The stress upon proper ladylike decorum at the Priory placed many other constraints upon Maggie.  For example, she was reprimanded by Miss Bolton after having been seen to run in the hall.  Her reason, trying to catch up with the housekeeper, to say that her roommate was ill and wished to see her, carried no weight whatever with the Headmistress.  Margaret described part of her reprimand interview:

Miss Bolton looked at me sadly.  'Maggie,' she said, 'I am sure you are aware that it was an indecorum?  Your dear Mama would have been grieved at such unladylike behavior.  And what would your sainted grandfather, Major Wade -- now in heaven -- say, if he had seen you running across the schoolroom floor!'

The effect of such views upon Maggie, who was used to running freely in the fields and orchards at Maple Grove, is not hard to imagine, but the comments Margaret made about the incident were reserved. . . . 

Although Maggie respected the Misses Bolton, and learned much that was valuable from them, the lasting effect of her time at the Priory was not what the good ladies would have desired.  In Margaret's later writings, the extremes to which manners, customs, and the fine points of ladyhood were carried drew sharp criticism.  But Maggie also adopted and retained many of the qualities then essential to the nineteenth century image of the proper, elite lady's role.  The refinement that she absorbed at the Priory later proved invaluable when she faced Boston's high society and career demands."

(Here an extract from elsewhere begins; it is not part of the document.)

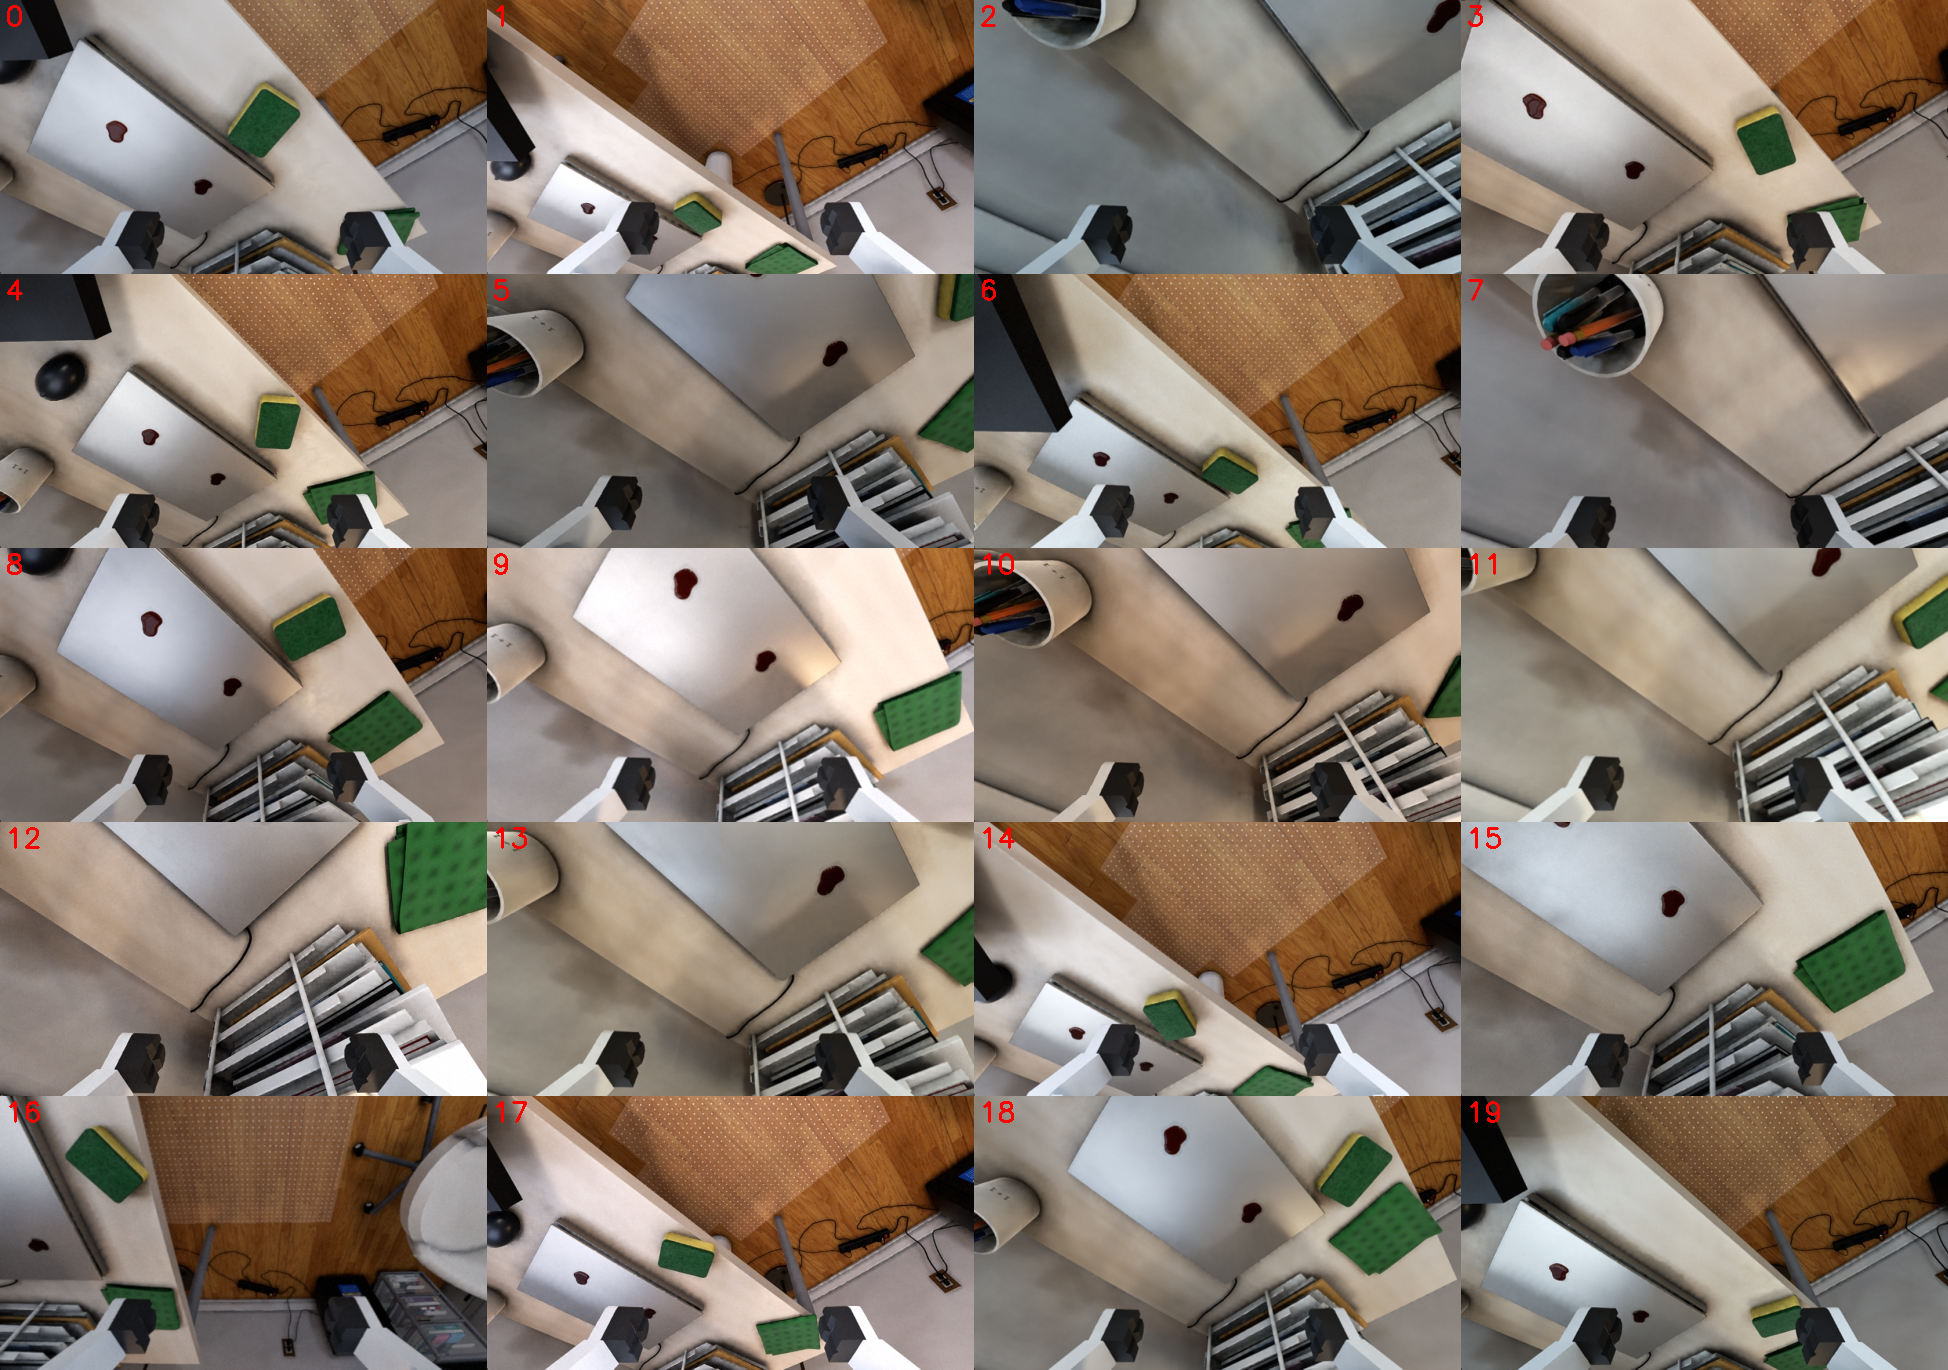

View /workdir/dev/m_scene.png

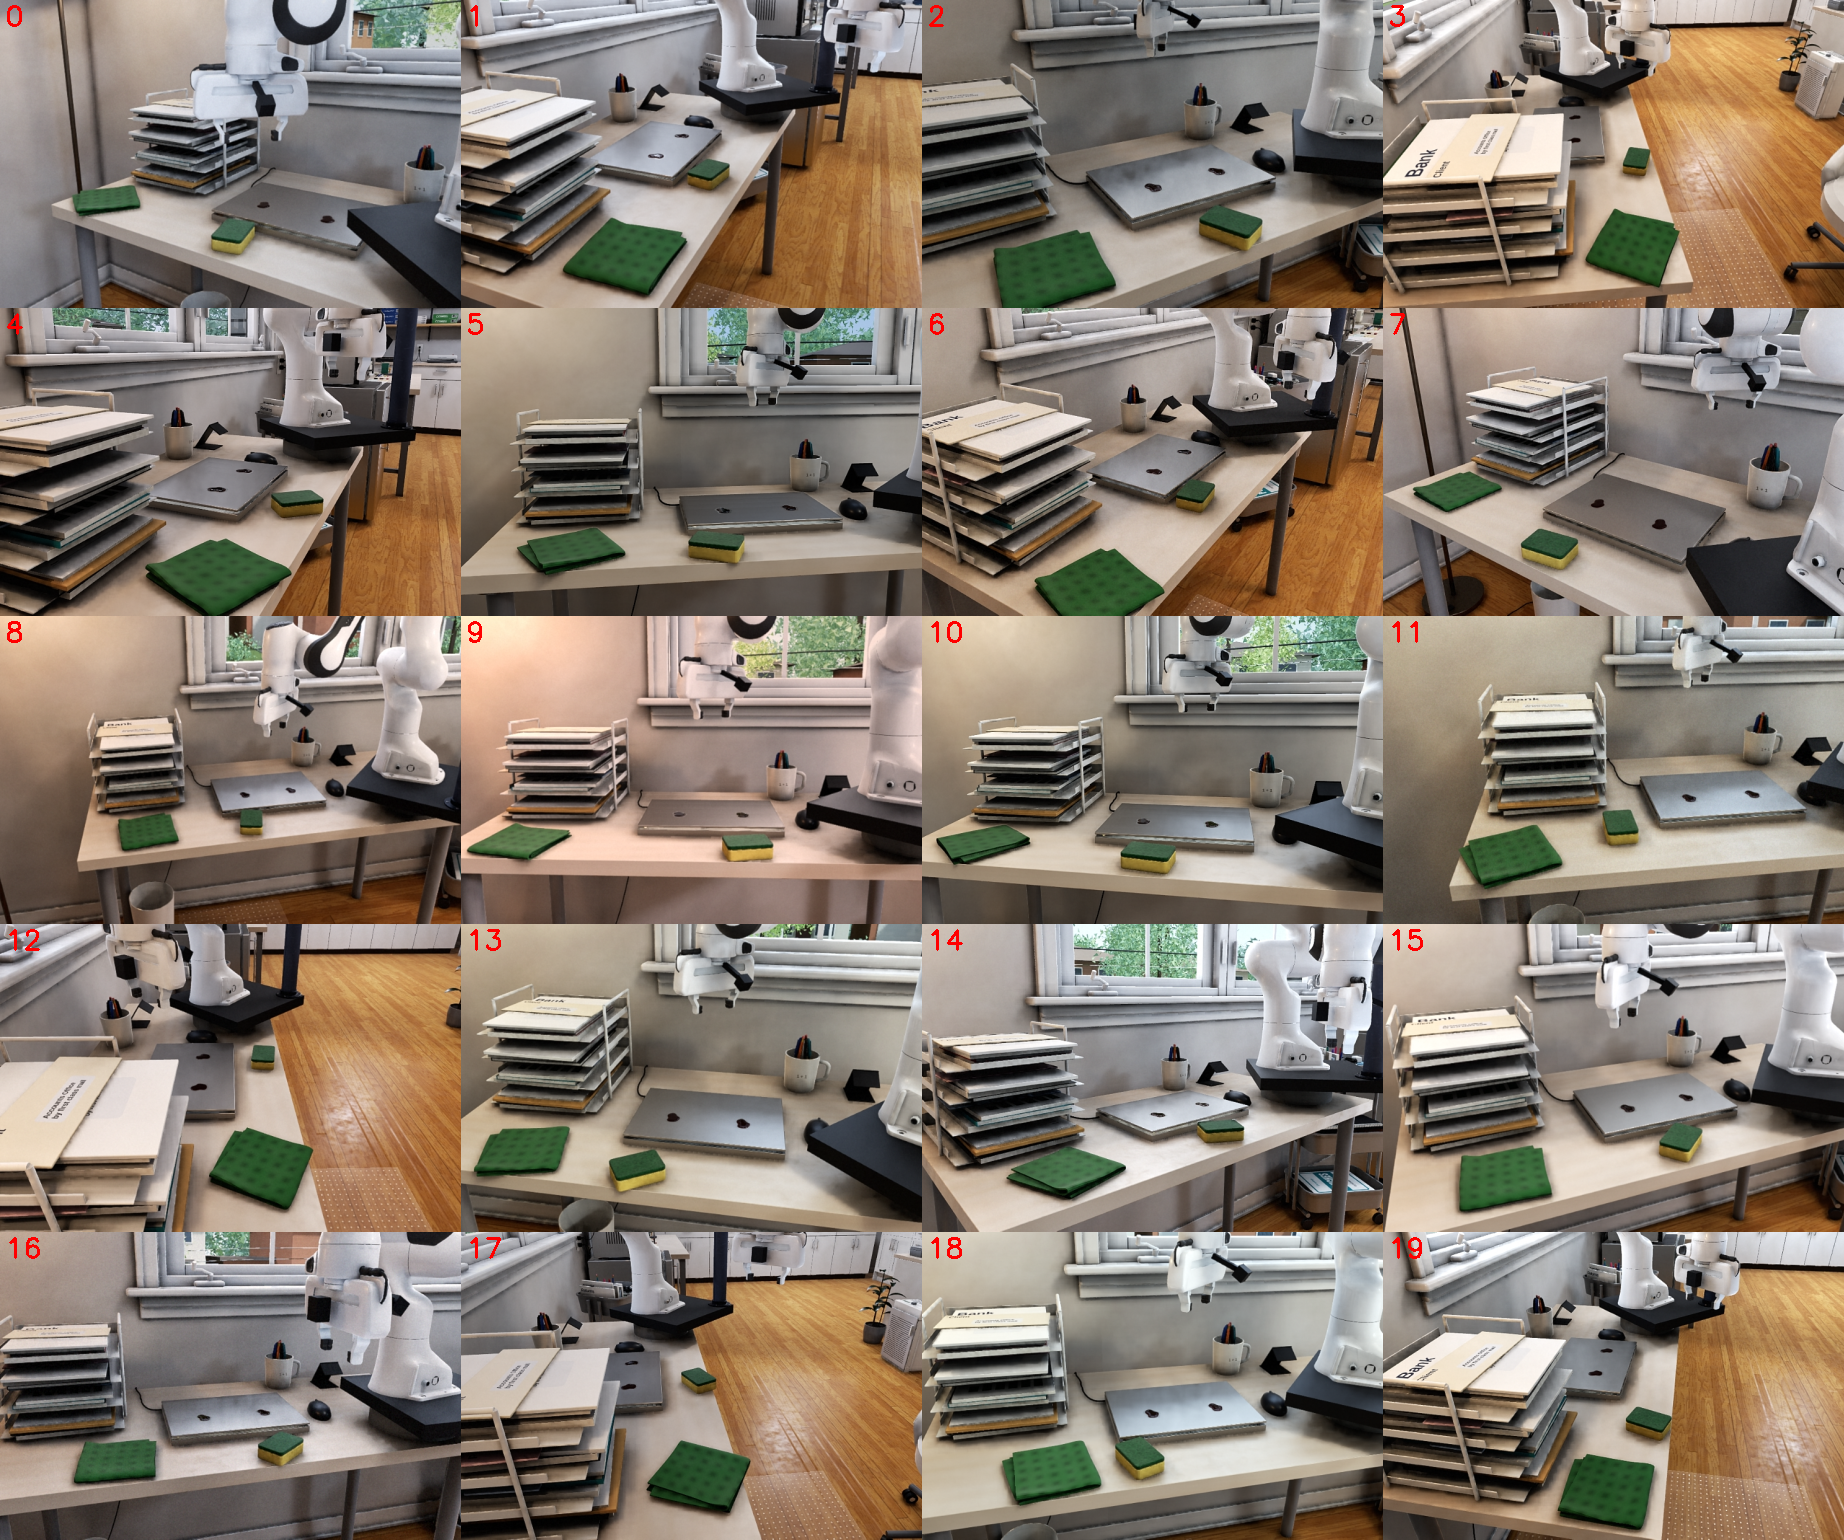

Source:  Filer, Ruth Maxa, Margaret Deland:  Writing Toward Insight, pp. 64-67 (BalboaPress, Mar. 4, 2014), available via Amazon.com at http://www.amazon.com/Margaret-Deland-Writing-Toward-Insight/dp/1452591172/ref=sr_1_1?s=books&ie=UTF8&qid=1399471906&sr=1-1&keywords=%22Margaret+Deland+Writing+Toward+Insight%22

 

1 comment:

  1. Thank you for the excellent post.

    I think I spotted an error. According to Ruth Maxa Filer’s wonderful biography, which you referenced, (see page 41) her birth father died March 13, 1866, a few weeks after Margaret turned nine. According to the same book (page 10) Margaret’s mother died on March 6, 1857, from complications related to Margaret’s birth on February 23.